Robust PCA and subspace tracking from incomplete observations using L0-surrogates

TL;DR

This paper introduces a novel Grassmannian-based algorithm for robustly decomposing and tracking low-rank matrices from incomplete, corrupted data without prior outlier information, outperforming existing convex relaxation methods.

Contribution

It presents a non-convex, Grassmannian conjugate gradient approach that improves robustness and handles higher outlier levels and matrix ranks compared to state-of-the-art methods.

Findings

Handles more outliers than existing methods

Tracks subspaces with higher rank from incomplete data

Uses non-convex sparsity measures for better outlier detection

Abstract

Many applications in data analysis rely on the decomposition of a data matrix into a low-rank and a sparse component.

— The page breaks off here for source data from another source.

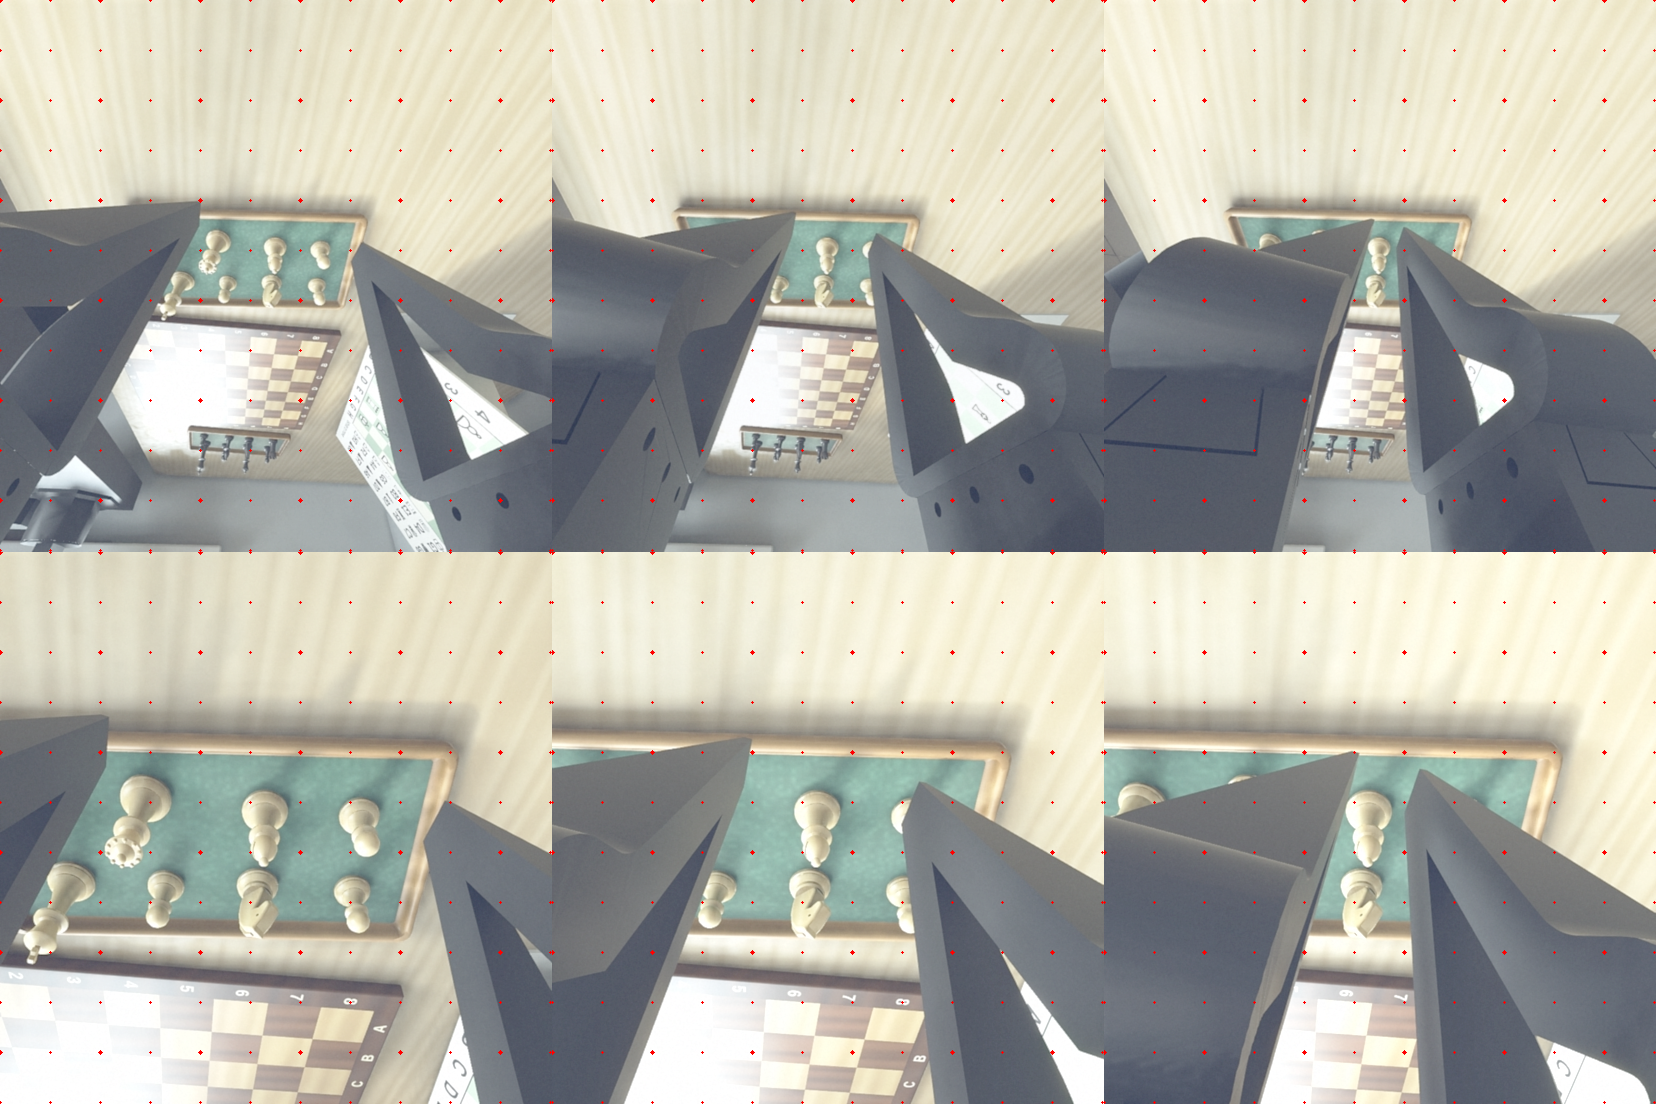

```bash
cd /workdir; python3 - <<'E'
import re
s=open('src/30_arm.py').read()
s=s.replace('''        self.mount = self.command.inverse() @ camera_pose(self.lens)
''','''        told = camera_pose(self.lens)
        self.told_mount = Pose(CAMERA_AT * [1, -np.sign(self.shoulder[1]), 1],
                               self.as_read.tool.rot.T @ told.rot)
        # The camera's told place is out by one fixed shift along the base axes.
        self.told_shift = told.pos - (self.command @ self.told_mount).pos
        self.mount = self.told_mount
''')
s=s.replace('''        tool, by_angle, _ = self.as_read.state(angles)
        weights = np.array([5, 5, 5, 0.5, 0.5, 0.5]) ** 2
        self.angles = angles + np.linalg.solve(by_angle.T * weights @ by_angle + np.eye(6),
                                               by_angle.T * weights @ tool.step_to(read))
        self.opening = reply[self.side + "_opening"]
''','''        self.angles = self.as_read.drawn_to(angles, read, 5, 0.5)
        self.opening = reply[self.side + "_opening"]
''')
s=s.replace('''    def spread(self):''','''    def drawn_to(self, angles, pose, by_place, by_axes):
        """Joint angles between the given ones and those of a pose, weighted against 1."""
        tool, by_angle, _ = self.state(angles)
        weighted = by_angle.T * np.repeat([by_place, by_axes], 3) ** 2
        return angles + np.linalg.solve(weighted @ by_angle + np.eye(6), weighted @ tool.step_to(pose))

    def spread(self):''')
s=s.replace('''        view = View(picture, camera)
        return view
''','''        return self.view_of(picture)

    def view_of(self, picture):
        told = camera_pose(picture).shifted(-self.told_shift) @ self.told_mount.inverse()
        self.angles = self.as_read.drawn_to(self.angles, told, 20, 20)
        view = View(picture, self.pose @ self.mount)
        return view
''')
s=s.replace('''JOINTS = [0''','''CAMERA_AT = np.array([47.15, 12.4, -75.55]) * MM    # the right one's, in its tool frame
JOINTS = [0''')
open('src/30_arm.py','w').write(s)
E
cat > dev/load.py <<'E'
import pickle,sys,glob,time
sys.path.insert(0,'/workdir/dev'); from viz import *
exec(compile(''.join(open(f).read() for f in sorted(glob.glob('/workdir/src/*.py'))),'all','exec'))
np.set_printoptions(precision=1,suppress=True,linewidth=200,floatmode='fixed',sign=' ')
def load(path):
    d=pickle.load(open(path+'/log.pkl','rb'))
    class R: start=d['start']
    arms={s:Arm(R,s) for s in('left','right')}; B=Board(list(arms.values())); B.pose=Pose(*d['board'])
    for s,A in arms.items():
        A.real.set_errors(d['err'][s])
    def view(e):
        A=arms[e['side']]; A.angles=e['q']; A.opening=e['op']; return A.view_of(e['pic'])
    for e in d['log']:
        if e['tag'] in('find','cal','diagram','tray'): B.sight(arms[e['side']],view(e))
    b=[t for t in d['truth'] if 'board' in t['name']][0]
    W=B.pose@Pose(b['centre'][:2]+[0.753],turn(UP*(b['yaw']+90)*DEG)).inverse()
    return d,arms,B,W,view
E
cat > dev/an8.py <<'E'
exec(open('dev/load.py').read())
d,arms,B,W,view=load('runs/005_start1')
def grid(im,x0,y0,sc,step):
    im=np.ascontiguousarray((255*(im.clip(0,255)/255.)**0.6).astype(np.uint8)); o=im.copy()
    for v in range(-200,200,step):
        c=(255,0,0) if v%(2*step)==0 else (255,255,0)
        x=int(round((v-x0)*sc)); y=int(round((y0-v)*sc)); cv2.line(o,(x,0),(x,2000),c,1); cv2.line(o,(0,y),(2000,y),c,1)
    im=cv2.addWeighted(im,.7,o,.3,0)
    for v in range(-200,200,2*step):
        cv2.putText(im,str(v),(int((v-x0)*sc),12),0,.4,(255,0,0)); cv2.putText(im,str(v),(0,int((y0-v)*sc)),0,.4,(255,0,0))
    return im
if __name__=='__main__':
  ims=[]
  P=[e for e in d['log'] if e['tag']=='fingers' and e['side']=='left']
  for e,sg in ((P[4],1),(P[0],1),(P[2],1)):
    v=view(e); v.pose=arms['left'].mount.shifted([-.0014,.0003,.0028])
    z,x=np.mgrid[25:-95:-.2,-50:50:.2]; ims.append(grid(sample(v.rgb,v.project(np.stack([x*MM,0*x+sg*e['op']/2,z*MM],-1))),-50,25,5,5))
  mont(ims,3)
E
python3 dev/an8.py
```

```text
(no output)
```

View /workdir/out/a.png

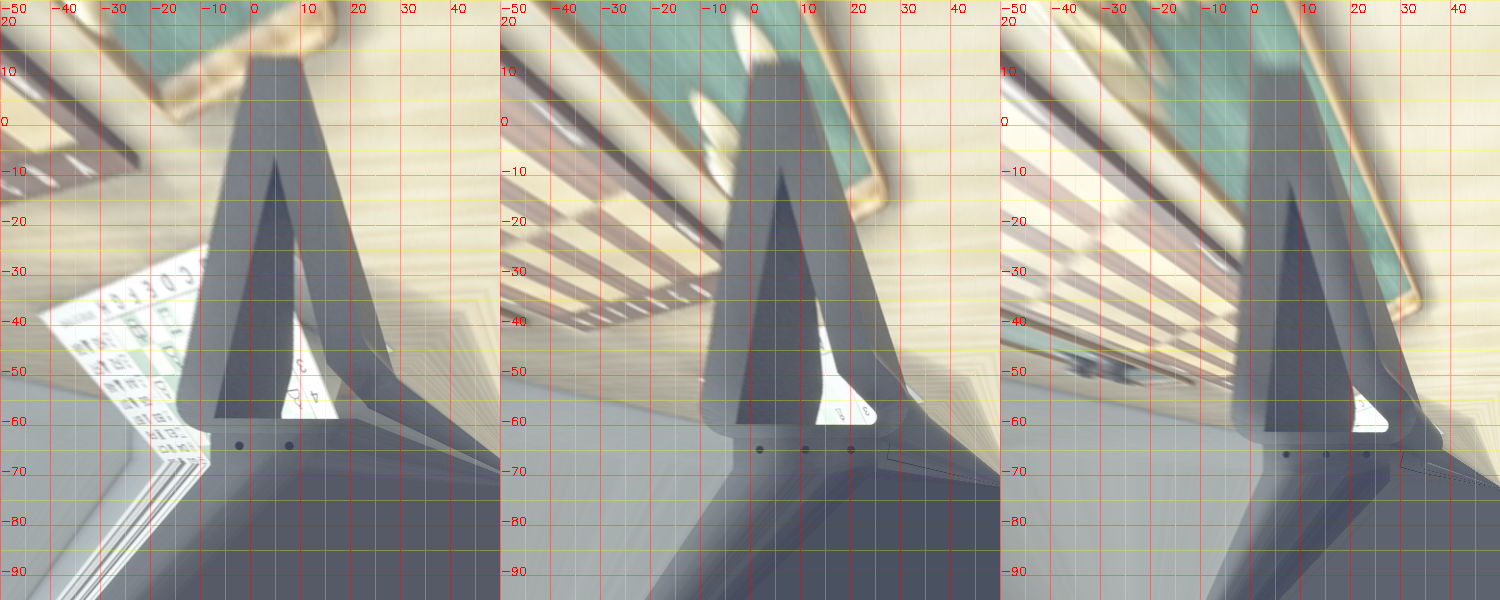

Existing methods that tackle this task use the nuclear norm and L1-cost functions as convex relaxations of the rank constraint and the sparsity measure, respectively, or employ thresholding techniques. We propose a method that allows for reconstructing and tracking a subspace of upper-bounded dimension from incomplete and corrupted observations. It does not require any a priori information about the number of outliers. The core of our algorithm is an intrinsic Conjugate Gradient method on the set of orthogonal projection matrices, the so-called Grassmannian. Non-convex sparsity measures are used for outlier detection, which leads to improved performance in terms of robustly recovering and tracking the low-rank matrix. In particular, our approach can cope with more outliers and with an underlying matrix of higher rank than other state-of-the-art methods.